The Phoenicians didn't disappear from the scene merely because Carthage was
taken by land and lost the 2nd Punic war. The Phoenicians held the distance
and blue water trade routes under the Pax Assyriaca; they still held them
under the Pax Romana... and everybody knew it.
>For Josephus' contemporaries, thus, only Rome was a naval power.
>Other ideas are illusory anachronism.
"Naval" merely means 'related to or of a navy'. There is quite a difference
between a military navy and a merchant navy -- and expertise. Josephus emends
the text of Gen 10:4. By your reckoning, he is also taking a dig at the Romans.

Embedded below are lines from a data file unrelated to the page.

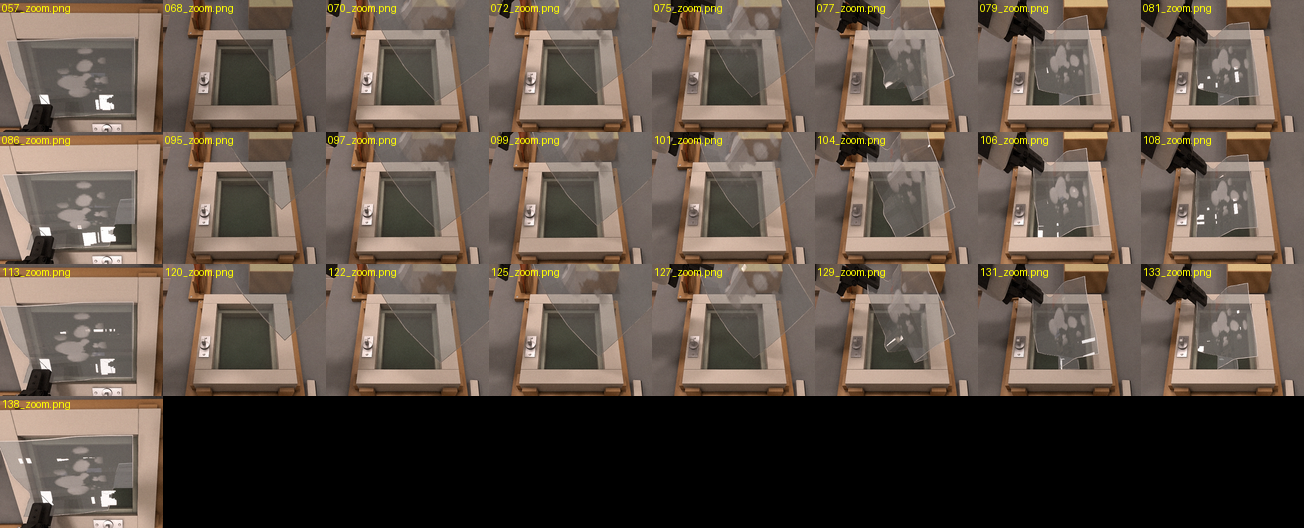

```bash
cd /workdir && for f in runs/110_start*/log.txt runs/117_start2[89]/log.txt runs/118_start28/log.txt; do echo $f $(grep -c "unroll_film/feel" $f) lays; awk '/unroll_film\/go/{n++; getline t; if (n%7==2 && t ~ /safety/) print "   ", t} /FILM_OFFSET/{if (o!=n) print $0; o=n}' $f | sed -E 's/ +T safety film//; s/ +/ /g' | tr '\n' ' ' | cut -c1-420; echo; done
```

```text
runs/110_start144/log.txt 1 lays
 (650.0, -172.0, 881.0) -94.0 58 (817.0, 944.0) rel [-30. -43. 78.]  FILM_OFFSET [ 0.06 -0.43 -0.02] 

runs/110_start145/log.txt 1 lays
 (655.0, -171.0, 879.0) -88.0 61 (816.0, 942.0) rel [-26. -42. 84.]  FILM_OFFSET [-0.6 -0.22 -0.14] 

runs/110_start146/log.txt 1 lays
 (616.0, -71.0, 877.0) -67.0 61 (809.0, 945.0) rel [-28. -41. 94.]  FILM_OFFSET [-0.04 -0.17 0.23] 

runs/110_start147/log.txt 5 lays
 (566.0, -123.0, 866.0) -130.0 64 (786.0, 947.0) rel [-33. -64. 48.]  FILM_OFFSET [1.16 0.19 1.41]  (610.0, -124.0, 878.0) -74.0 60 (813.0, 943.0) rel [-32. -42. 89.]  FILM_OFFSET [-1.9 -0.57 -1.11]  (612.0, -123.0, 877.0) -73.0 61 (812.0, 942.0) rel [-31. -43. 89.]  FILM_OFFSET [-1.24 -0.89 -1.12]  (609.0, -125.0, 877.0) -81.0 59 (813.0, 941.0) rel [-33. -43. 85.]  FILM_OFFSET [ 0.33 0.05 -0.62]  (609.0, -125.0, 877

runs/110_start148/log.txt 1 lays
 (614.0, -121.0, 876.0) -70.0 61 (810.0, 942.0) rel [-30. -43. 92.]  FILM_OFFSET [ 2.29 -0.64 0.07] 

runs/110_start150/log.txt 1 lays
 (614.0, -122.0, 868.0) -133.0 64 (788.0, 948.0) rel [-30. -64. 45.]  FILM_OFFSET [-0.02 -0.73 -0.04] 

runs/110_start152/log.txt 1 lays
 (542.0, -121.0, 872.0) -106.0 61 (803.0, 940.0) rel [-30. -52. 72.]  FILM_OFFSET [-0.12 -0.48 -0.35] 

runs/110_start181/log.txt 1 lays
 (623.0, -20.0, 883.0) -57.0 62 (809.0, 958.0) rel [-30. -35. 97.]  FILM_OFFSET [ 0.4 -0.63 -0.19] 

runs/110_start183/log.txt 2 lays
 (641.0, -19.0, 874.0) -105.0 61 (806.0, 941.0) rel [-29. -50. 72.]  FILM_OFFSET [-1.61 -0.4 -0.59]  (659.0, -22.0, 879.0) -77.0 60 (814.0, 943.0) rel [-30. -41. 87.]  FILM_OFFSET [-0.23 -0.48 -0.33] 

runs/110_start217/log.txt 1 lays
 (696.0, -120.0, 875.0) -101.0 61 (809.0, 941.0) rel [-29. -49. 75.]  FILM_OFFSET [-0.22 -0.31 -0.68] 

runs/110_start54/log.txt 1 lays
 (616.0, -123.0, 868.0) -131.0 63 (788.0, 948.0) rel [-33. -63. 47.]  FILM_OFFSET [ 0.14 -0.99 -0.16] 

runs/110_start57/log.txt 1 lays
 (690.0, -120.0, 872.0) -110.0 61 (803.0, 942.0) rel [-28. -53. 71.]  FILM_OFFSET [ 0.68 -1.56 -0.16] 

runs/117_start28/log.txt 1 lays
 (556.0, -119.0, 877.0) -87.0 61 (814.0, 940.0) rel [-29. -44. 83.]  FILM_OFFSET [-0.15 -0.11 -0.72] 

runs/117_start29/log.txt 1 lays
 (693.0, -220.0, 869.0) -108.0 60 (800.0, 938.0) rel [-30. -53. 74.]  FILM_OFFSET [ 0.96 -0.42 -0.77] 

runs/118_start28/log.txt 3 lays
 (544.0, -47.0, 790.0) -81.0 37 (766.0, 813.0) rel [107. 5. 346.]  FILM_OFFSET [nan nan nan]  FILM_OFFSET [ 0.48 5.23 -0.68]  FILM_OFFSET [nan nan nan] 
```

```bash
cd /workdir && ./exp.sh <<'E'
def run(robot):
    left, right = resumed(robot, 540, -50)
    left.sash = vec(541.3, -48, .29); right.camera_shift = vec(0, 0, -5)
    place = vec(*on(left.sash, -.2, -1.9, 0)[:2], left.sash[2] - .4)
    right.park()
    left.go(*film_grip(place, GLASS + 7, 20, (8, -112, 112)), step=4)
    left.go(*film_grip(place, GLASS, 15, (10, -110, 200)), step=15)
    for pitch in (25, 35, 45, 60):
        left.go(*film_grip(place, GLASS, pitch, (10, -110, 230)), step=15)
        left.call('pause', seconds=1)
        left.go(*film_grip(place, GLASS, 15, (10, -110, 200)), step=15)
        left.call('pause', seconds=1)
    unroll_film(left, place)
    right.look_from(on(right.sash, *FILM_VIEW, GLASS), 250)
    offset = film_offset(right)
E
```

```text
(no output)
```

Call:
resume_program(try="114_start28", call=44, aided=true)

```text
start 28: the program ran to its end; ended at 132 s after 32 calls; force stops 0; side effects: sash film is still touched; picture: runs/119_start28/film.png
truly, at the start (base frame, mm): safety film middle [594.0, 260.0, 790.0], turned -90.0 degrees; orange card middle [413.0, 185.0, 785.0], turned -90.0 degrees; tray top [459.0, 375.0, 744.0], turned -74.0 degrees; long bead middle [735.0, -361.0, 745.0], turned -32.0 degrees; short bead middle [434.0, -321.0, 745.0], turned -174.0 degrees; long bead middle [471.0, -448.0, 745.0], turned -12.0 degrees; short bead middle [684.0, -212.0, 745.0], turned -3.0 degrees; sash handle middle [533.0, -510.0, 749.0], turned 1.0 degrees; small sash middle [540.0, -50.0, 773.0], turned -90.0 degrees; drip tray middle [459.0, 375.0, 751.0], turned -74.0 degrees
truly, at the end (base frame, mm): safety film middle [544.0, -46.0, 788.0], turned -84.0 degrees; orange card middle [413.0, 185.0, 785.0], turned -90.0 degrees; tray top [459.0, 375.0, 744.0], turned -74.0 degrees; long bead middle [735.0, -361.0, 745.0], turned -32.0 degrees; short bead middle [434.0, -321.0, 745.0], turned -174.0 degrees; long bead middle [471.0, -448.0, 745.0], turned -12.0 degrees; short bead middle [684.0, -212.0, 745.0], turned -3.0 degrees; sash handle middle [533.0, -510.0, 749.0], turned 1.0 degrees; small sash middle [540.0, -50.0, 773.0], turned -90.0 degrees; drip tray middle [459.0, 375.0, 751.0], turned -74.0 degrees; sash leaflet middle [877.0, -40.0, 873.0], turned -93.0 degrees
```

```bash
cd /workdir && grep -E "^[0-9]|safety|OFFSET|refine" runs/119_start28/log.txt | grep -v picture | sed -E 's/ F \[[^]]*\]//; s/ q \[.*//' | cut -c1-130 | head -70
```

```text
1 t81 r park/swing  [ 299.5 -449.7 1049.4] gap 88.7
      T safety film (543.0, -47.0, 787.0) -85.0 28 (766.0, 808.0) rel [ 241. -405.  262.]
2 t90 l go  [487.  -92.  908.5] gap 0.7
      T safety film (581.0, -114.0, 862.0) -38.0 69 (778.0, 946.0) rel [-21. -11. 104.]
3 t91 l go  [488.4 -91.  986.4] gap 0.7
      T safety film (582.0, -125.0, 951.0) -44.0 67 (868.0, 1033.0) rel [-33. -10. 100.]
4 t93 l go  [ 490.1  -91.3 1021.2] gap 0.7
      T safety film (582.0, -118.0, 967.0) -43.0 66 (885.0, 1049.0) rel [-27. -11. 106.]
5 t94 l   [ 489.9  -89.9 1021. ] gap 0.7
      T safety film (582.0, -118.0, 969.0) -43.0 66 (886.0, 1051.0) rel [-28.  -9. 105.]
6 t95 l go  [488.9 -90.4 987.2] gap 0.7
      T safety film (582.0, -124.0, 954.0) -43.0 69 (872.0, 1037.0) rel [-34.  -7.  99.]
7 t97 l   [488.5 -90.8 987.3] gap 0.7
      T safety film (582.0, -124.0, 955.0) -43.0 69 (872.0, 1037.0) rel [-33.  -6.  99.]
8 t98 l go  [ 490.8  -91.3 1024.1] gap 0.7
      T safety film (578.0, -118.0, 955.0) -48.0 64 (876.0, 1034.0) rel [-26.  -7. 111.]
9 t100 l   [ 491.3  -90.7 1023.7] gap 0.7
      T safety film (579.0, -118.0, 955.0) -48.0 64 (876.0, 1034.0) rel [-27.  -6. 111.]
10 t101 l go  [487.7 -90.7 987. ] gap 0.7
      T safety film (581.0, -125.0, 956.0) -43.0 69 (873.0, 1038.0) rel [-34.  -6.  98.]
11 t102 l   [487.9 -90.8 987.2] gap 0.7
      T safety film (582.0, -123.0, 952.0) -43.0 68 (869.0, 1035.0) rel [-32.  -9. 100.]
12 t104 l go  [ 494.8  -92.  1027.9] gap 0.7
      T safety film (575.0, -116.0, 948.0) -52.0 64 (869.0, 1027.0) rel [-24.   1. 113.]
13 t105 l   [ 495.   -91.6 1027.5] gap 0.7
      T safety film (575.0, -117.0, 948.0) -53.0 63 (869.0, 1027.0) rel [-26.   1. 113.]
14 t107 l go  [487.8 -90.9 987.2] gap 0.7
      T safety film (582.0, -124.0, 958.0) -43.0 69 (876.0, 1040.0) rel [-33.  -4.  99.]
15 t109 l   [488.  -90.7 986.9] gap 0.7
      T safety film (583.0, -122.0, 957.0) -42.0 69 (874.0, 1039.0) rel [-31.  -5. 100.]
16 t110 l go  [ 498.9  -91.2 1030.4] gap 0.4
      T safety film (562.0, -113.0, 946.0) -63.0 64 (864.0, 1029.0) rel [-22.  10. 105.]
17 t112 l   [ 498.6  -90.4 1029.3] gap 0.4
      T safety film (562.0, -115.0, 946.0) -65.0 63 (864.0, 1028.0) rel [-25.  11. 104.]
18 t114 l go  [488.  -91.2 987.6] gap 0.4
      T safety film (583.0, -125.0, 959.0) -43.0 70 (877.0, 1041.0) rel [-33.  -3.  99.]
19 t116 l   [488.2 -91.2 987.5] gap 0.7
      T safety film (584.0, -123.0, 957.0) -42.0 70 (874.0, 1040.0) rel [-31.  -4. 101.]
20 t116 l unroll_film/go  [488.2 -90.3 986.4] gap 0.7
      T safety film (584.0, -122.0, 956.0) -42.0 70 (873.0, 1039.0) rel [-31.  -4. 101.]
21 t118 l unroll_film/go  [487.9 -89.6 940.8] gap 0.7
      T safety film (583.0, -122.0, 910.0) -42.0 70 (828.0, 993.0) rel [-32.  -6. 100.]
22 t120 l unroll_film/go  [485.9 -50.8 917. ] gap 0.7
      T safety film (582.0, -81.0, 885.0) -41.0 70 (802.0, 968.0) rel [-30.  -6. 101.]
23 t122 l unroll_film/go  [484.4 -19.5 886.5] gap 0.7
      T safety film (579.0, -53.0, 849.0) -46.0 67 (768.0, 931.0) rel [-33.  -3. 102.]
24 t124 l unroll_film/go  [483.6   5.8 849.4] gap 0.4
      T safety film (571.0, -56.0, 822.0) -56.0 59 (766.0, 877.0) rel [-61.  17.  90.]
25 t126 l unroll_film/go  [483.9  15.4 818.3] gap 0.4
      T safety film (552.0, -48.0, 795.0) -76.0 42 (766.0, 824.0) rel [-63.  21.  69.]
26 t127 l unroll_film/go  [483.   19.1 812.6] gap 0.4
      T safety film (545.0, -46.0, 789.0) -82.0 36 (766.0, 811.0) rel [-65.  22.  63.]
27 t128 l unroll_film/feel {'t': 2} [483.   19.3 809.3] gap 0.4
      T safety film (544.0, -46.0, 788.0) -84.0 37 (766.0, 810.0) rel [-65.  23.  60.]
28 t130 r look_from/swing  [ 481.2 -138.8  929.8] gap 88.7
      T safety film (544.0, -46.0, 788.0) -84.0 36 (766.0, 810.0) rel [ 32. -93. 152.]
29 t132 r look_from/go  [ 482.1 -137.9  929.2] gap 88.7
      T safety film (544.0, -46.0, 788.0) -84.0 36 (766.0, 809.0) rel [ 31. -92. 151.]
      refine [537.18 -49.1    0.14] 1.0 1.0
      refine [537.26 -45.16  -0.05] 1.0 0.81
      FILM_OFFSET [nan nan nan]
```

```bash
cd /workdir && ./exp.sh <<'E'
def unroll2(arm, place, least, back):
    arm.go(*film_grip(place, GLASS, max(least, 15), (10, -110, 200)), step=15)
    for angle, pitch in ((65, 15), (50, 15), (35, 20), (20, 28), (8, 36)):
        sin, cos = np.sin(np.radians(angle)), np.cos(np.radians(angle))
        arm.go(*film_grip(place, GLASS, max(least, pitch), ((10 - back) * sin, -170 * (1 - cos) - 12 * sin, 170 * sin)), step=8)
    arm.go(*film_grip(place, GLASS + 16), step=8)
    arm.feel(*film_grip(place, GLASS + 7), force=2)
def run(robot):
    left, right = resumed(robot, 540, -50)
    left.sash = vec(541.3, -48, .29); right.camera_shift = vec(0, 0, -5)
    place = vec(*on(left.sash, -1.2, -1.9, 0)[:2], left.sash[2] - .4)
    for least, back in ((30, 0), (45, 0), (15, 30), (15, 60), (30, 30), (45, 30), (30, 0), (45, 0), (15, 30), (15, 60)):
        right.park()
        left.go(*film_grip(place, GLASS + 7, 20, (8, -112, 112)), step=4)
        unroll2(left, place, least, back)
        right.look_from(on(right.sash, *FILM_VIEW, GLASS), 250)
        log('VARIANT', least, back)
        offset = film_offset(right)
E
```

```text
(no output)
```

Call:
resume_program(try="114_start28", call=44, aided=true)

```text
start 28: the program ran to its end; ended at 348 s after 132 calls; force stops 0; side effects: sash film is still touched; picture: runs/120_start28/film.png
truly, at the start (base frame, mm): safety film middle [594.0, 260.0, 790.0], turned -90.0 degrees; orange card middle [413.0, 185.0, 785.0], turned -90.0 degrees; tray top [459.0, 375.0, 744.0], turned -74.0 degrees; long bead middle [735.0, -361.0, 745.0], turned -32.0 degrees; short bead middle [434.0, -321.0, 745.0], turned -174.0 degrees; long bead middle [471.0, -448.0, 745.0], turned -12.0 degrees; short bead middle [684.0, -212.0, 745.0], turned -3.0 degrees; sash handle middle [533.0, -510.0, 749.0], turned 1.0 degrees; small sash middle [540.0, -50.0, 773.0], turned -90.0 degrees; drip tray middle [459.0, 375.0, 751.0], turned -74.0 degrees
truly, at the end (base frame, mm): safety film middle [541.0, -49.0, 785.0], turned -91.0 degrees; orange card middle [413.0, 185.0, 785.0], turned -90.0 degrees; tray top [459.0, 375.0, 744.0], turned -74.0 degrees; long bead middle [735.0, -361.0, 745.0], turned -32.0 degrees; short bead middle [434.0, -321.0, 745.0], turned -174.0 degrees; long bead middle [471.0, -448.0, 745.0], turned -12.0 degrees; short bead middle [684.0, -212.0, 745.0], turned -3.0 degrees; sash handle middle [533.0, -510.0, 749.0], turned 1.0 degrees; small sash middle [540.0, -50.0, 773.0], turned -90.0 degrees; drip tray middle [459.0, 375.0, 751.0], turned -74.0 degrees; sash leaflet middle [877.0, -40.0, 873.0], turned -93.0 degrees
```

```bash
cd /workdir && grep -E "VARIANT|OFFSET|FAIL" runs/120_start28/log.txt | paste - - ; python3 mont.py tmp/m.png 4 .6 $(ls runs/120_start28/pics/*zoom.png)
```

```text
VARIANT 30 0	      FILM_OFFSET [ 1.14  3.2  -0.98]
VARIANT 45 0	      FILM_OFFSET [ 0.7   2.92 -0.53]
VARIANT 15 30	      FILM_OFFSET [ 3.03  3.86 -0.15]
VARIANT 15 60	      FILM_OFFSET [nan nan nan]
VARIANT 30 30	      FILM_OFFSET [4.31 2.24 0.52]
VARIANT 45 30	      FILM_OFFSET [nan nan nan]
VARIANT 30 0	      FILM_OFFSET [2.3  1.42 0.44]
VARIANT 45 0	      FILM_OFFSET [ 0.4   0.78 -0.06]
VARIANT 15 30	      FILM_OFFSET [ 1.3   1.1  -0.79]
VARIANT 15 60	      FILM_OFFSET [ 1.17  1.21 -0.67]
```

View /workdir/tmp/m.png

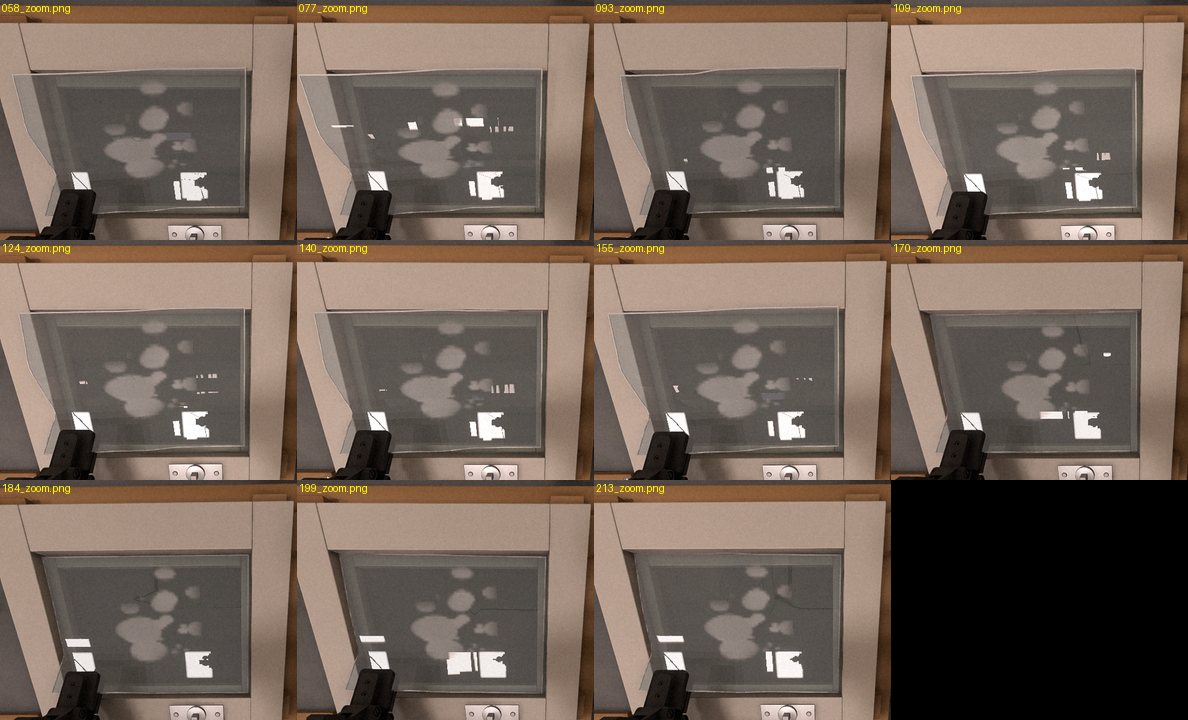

Oh, incidentally, a few items that have been left open. First, the Romans
were rather good at cartography -- probably learned it from the Greeks.
Latitudinally, they were fairly close -- using their mensural base of the
Roman mile. Longitude, though, requires accurate clocks: the chronometer was
not invented until the 17th century CE. The sea voyage from the west coast of
Hibernia to Cornwall took 2 days. Hence, Roman maps show the British Isles as
being a two-day march in Roman miles from the Iberian peninsula.
Also, the fossil record shows that palm trees are not native to the Nile
valley. Palms *are* native to the Asian side of the Eastern Mediterranean --
and have been since the cretaceous. According to fossils, the date palm
arrived in the area of Judea sometime between 20 million and 130 million
years ago. The date palm was indeed an import: it was imported INTO Egypt
less then 9,000 years ago.
Cheers,
Rochelle
--
Dr. Rochelle I. Altman, co-coordinator IOUDAIOS-L [EMAIL PROTECTED]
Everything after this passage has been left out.